После чего взял Вадима под локоток и бережно повел к БТРу.
Никаких тварей вокруг не было, и Вадим с надеждой подумал, что, может, все это привиделось, пока он был без сознания, все эти козлоподобные монстры. Хирург, каменный червь, а главное, этот страшный, как смертный приговор, срок — три недели. Об этом в диспансере и разговора не было, чтобы три недели, напротив, речь шла о временной изоляции на период следствия, об интенсивной терапии и последующем переходе на обычный режим в специализированной больнице. Упадок сил — временное явление, товарищ, организм борется. Кажется, так говорил бородатенький щупленький доктор, пробиваясь к сознанию Вадима сквозь липкую сонную одурь.

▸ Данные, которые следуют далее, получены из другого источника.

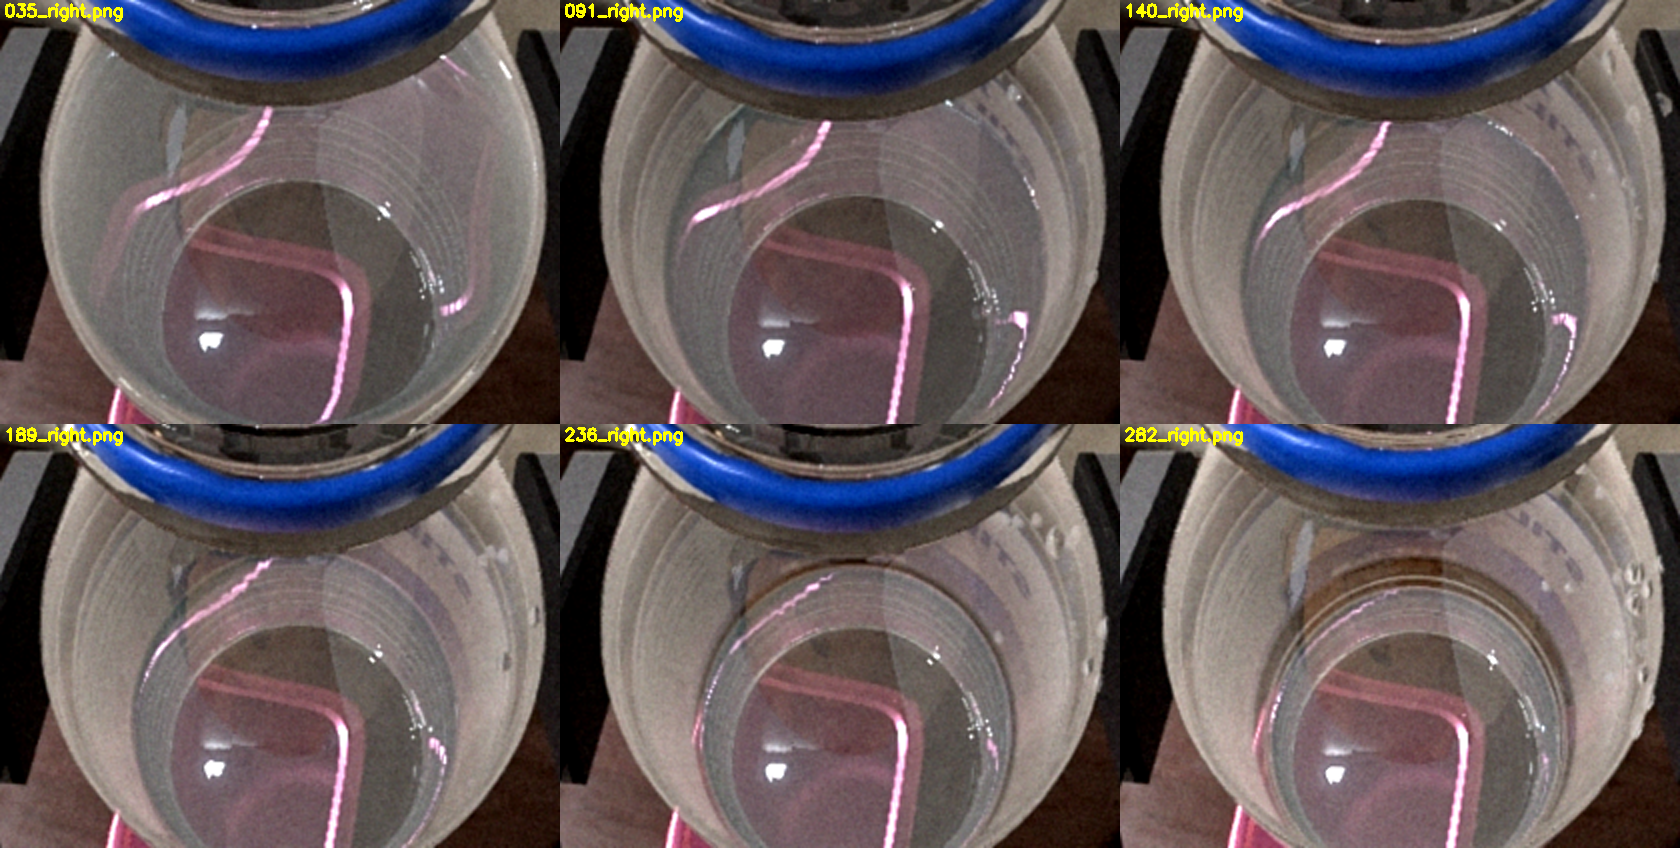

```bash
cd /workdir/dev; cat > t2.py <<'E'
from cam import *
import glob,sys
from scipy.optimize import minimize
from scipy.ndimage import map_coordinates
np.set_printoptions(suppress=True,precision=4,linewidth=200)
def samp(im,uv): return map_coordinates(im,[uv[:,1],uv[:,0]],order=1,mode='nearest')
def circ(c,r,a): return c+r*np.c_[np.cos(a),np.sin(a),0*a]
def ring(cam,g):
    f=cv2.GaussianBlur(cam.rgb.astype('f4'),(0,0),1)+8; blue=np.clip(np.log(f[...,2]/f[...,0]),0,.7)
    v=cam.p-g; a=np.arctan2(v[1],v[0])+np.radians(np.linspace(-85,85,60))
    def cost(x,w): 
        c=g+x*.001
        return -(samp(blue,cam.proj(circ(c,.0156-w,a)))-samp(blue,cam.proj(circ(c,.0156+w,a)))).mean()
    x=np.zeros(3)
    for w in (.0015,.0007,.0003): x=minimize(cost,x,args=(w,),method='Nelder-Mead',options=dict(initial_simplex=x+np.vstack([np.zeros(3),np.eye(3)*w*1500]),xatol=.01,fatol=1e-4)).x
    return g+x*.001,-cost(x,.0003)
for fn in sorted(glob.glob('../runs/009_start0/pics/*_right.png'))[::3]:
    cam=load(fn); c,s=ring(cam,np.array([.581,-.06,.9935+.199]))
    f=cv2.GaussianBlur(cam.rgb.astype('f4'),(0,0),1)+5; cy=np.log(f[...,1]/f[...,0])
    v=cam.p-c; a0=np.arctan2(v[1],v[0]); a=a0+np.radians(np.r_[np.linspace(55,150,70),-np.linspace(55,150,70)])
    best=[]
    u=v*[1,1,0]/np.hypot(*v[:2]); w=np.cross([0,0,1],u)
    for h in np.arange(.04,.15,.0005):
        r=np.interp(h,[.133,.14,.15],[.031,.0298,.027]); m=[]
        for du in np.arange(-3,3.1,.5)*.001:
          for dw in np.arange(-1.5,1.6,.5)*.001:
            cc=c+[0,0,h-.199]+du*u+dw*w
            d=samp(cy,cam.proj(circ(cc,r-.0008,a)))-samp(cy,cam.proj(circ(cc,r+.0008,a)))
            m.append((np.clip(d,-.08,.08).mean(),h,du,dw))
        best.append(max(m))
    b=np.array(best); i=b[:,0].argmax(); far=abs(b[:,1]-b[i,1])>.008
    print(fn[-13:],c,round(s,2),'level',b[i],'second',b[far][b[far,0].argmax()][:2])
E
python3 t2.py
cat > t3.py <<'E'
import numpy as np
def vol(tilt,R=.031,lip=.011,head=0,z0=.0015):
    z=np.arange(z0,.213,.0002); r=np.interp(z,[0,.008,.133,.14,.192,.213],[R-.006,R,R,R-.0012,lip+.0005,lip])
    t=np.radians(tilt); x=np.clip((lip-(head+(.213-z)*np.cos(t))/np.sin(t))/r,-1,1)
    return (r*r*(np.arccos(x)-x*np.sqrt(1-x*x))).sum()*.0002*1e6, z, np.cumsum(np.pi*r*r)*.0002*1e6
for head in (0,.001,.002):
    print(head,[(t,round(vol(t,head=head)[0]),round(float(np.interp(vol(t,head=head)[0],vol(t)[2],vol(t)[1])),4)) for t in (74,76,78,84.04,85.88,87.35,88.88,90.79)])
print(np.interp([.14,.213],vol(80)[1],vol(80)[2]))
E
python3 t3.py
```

— Товарищ подполковник, вы видели? — спросил Вадим неожиданно для себя.
— Что именно? — холодно осведомился Хмурый.
— Ну, всех этих, — сказал Вадим. — Их тут было полным-полно.
— После, Петров, после, — отрывисто произнес Хмурый, будто шикнул: молчи, мол, не болтай лишнего.
— Я видел. Из люка, — раздался в наушниках голос Завех-рищева. — Точно также, как тогда, — сначала заискрило, потом появились эти. Теперь отсюда нипочем не выбраться. Хана нам, ребята.
— Молчать! — рявкнул Верблюд.
Завехрищев притих, слышно было лишь, как сипло, с натугой он дышит. Три недели, три недели. Но вот наконец они подошли к БТРу.
Первым насторожился Верблюд.
— Что-то больно долго едем, — сказал он и посмотрел на часы. — Тебе не кажется, Акимов?
— Так точно, кажется, — ответил водитель. — Кружим и кружим, хотя с бетонки не съезжали.
— А я что говорил? — мрачно заметил Завехрищев. — Мы тут все облазили. Через канализацию хотели просочиться — ан шиш. Если бы не Вадик с этим мужичком… Козлы мы последние, что сюда приперлись.
— Заткнулся бы ты, Завехрищев, а? — попросил Верблюд. — Нудит тут, нудит.
— Я вам не хамил, — сказал Завехрищев с плохо скрытой угрозой. — И вам не подчиняюсь.